Но самое страшное ждало впереди, когда Тишайя, по праву гордившаяся своей редкой красотой смогла – в сопровождении сиделки – подойти к зеркалу.
Тело, за обладание которым мужчины готовы были рвать друг друга зубами, теперь уродовали багровые, дышащие жаром и истекающие гноем рубцы. Один – кривой от левой груди и до ключицы. Второй – ровный, горизонтальный, идущий через плоский животик. К этому добавилась изуродованная рука и многочисленные синяки, ссадины и порезы.
Умом она понимала, что если удастся выкарабкаться, то раны заживут, оставив шрамы, синяки сойдут, а порезы со ссадинами – так это вообще ерунда. Но то ум.
Тишайя до сих пор не могла понять, каким образом Антэрн узнал о том, что она собиралась сделать, и ворвался в комнату за несколько мгновений до того, как трясущаяся от лихорадки и дико ревущая женщина пронзила себе сердце кинжалом. Мечей у нее не осталось, Псы забрали их в качестве трофея.
Антэрн не только перехватил руку, готовую прервать непутевую жизнь, но и сумел успокоить, найти нужные слова. Он предложил сделку: если в течение месяцев, что потребуются Тишайе для восстановления, он не вернет мечи, то та вольна распоряжаться своей судьбой, как пожелает. В противном случае она поклянется, именем отца и матери, что найдет в себе силы остаться в этом мире.
Именно этого Тишайе и не хватало – человека, который не отвернулся и остался рядом, хотя, в общем-то, делать ему этого было совершенно незачем.

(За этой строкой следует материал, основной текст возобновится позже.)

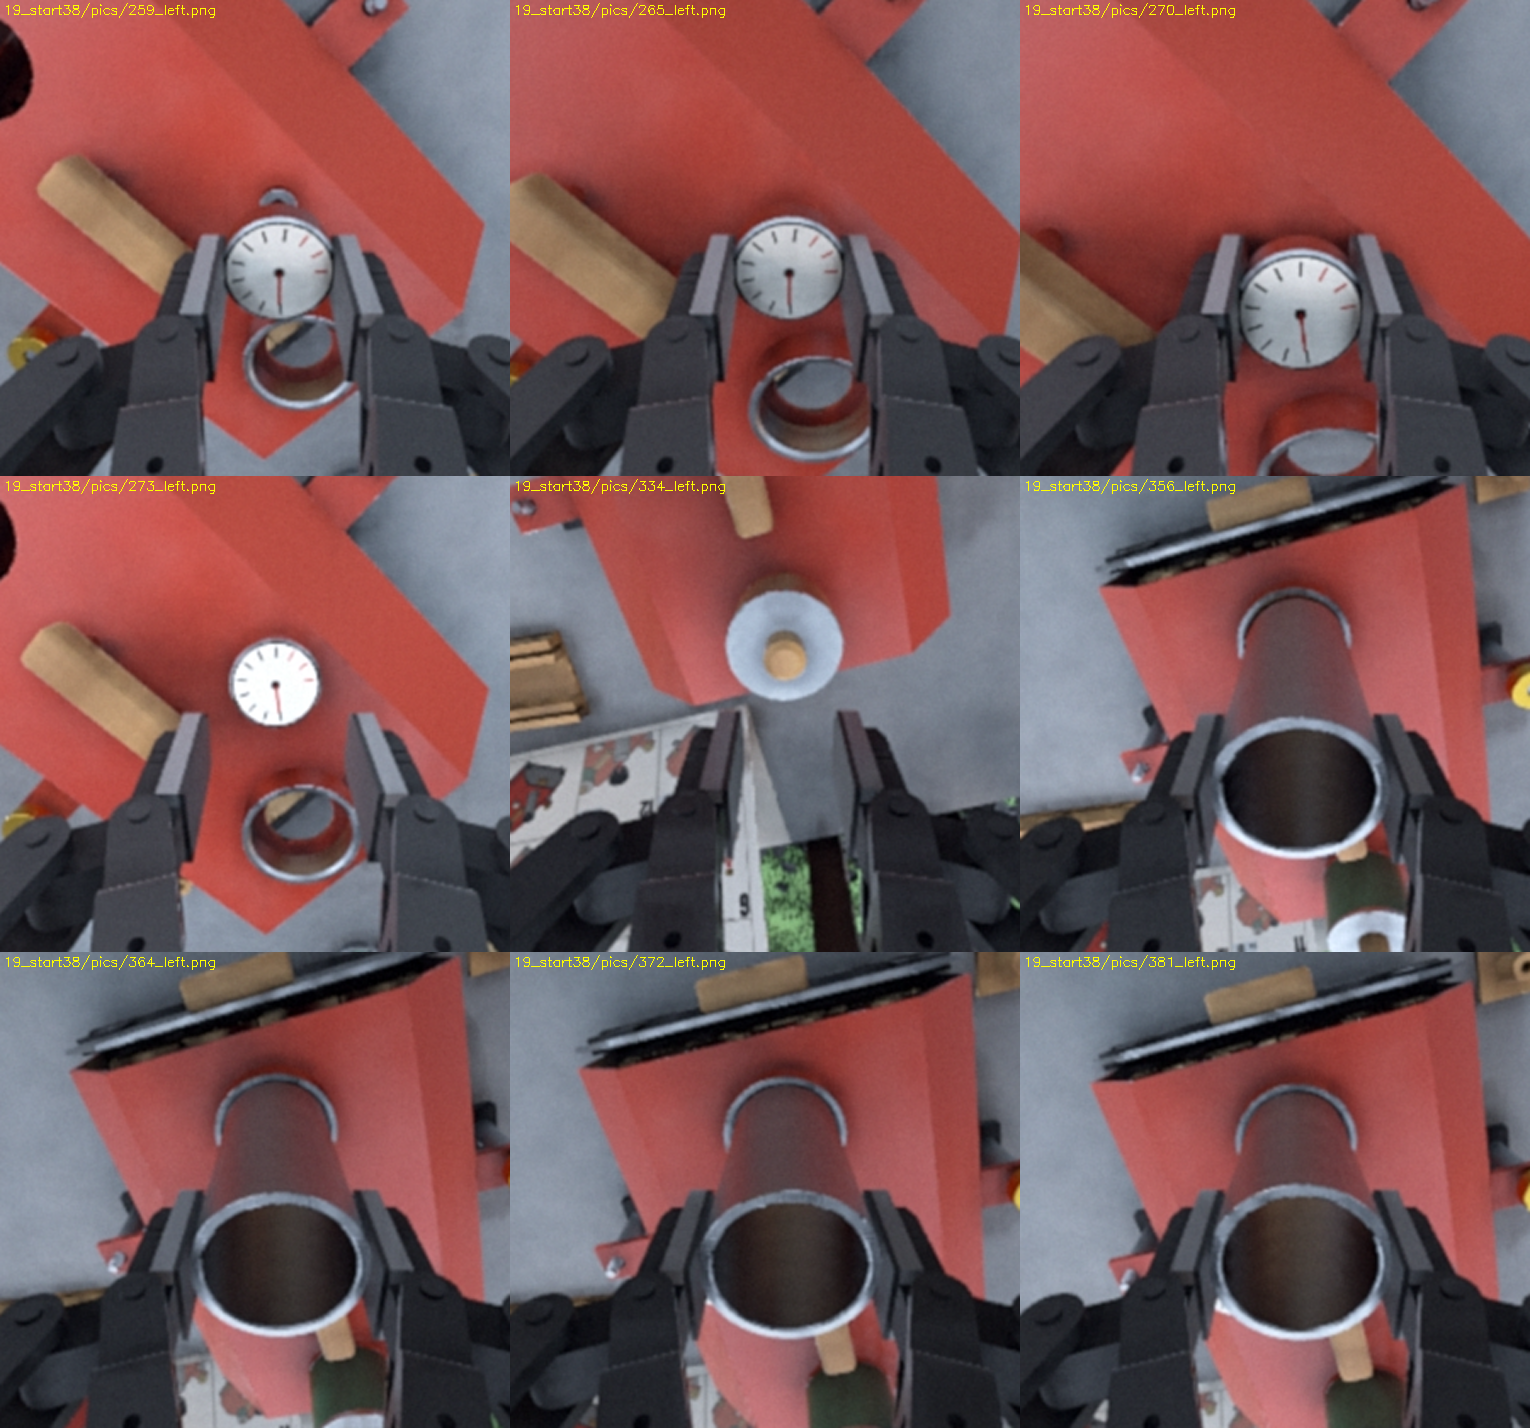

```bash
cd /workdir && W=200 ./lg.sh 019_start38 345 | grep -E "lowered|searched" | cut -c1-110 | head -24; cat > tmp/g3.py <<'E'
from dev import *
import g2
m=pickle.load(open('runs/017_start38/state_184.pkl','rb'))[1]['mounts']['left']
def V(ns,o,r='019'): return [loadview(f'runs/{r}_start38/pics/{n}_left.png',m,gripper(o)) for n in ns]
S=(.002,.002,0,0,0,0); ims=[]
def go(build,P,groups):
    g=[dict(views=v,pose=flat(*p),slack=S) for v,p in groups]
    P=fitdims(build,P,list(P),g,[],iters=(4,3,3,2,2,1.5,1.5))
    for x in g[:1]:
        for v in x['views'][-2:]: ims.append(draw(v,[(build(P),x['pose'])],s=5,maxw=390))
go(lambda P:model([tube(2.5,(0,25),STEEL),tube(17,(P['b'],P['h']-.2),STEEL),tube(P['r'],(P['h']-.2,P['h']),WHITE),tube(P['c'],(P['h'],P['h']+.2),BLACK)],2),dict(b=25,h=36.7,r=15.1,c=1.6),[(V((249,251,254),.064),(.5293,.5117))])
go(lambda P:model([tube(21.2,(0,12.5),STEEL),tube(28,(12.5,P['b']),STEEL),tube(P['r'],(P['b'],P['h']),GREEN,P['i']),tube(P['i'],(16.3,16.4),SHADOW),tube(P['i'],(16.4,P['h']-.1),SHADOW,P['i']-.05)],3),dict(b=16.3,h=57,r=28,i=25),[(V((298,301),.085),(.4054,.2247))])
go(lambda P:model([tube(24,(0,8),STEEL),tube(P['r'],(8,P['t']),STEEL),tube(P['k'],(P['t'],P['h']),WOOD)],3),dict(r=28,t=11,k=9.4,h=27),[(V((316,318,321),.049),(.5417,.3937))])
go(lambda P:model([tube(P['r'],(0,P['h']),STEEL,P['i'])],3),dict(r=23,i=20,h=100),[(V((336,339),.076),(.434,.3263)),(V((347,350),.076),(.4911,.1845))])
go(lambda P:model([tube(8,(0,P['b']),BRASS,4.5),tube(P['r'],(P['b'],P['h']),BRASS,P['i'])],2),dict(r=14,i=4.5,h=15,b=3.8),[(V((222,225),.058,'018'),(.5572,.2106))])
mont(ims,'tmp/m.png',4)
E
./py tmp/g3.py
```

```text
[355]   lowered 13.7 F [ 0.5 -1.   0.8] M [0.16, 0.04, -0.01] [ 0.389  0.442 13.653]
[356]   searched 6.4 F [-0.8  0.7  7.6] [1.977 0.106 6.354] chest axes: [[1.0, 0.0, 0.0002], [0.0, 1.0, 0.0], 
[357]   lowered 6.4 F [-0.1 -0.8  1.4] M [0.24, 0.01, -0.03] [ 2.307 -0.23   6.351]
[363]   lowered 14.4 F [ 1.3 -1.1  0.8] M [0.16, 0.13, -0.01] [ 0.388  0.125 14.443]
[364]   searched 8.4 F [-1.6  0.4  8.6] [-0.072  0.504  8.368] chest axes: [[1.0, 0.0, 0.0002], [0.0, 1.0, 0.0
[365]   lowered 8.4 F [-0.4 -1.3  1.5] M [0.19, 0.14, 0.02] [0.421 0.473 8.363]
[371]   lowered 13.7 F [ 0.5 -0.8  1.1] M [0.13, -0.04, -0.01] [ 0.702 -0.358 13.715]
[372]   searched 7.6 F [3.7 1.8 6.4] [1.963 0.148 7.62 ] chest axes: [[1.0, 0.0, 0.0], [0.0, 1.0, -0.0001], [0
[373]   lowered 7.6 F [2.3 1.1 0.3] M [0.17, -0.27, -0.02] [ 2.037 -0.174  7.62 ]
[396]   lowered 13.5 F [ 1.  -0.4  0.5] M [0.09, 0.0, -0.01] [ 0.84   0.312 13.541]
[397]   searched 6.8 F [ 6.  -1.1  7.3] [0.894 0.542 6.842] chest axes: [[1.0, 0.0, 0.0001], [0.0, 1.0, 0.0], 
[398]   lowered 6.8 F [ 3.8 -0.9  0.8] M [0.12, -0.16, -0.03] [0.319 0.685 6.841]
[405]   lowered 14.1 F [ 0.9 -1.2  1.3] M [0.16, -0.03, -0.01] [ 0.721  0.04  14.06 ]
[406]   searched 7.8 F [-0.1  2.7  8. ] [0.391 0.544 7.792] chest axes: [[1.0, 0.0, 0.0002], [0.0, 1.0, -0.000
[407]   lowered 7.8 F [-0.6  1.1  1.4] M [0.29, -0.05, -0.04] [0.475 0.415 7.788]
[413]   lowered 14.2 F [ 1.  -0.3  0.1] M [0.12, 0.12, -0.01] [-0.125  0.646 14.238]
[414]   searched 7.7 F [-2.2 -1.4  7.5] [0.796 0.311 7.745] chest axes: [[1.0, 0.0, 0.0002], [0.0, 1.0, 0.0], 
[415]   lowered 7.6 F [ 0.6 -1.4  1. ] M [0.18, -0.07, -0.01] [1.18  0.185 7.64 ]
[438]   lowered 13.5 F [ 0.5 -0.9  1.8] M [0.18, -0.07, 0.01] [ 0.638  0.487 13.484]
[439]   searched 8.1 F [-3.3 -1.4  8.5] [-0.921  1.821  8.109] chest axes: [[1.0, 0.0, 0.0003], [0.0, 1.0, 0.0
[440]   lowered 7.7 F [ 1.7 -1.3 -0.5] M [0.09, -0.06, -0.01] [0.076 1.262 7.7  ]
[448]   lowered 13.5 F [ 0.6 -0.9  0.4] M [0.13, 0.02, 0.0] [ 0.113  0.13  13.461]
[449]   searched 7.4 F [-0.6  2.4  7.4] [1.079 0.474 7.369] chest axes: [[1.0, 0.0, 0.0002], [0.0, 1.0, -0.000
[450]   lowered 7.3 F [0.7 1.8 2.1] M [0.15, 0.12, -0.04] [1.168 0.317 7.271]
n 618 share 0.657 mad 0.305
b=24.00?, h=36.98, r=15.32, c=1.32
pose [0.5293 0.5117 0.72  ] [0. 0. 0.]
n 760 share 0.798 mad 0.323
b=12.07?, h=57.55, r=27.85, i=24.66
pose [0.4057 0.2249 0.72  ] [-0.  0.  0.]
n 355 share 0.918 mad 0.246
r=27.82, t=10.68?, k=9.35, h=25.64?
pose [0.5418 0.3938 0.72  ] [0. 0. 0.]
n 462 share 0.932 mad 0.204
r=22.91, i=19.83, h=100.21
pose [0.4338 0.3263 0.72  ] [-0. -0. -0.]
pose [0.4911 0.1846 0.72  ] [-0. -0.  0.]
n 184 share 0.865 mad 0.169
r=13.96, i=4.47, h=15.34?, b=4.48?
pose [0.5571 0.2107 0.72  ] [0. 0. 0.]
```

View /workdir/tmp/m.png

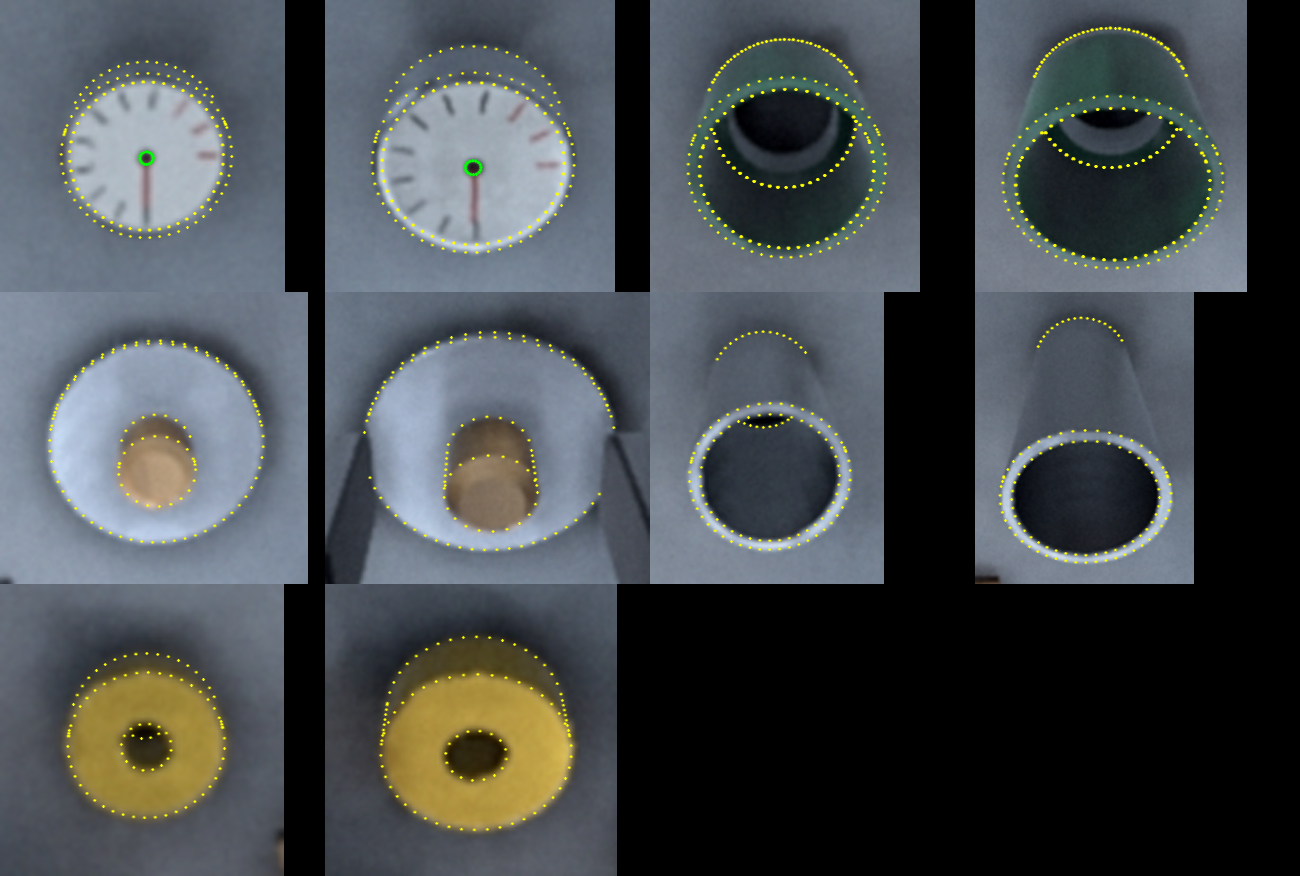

И пусть на словах ее ответ вышел резким и грубым, в душе девушка благословляла странного воина. И он это понял.
Уже на следующую ночь Антэрн пропал, а Серебряная Молния, давшая зарок победить болезнь, вступила в смертельную схватку с лихорадкой. Она то проваливалась в забытье, несущее кошмары, то возвращалась к боли, разрывавшей тело. Это оказался тяжелейший бой в ее жизни, победить в котором, казалось, не получится – гной тек из ран, не переставая, а жар удавалось сбить лишь ценой неимоверных усилий. Но дни шли, сменяя друг друга, и мало-помалу мечница стала выздоравливать.
Она превратилась в скелет – пародию на саму себя годичной давности, но упорно цеплялась за жизнь. А затем Антэрн вернулся.
Он пришел, как ни в чем не бывало, все такой же спокойный и замкнутый, и протянул ей два драгоценных клинка – подарок самого короля. К мечам прилагались пять десятков гниющих голов, сгруженных в телегу. Кошмарную пирамиду венчала изуродованная предсмертной мукой голова Овчарки.
Об этой страшной резне сложили настоящие легенды, но правды не знал почти никто. С тех пор Тишайя поклялась, что во всем станет помогать своему такому неожиданному и, возможно, единственному другу.
«Человеку, которого я люблю всем сердцем», – подумала воительница. – «Человеку, которого такая как я попросту недостойна.
– Вот, собственно, и все, – закончила она. – С тех пор я взялась за ум, вложила деньги, которые сумела накопить, пока была молода и известна в дело. К счастью, тогда я промотала не все.
– Кстати, если ты хоть кому-нибудь скажешь, что это я прикончил всех Псов, убью, – без намека на шутку вымолвил Антэрн.
– Я понял, – поспешил согласиться Риис. – Госпожа, поведай, что стало с твоими родными?
– Они живы и даже счастливы, я встречалась с отцом, матерью и сестрами – пришла вымаливать прощение, но этого не потребовалось, – голос Тишайи задрожал. – Родные обрадовались, просто увидев меня живой, ведь Псы раструбили о своей великой победе по всем королевствам. Конечно, я не говорила им, что теперь содержу бордель, сказала, что нашла себе достойного мужа из дворян, и живу припеваючи и что мама была права. Помогла всем деньгами – они не бедствуют, но ты сам понимаешь, десяток золотых еще никому и никогда не вредил.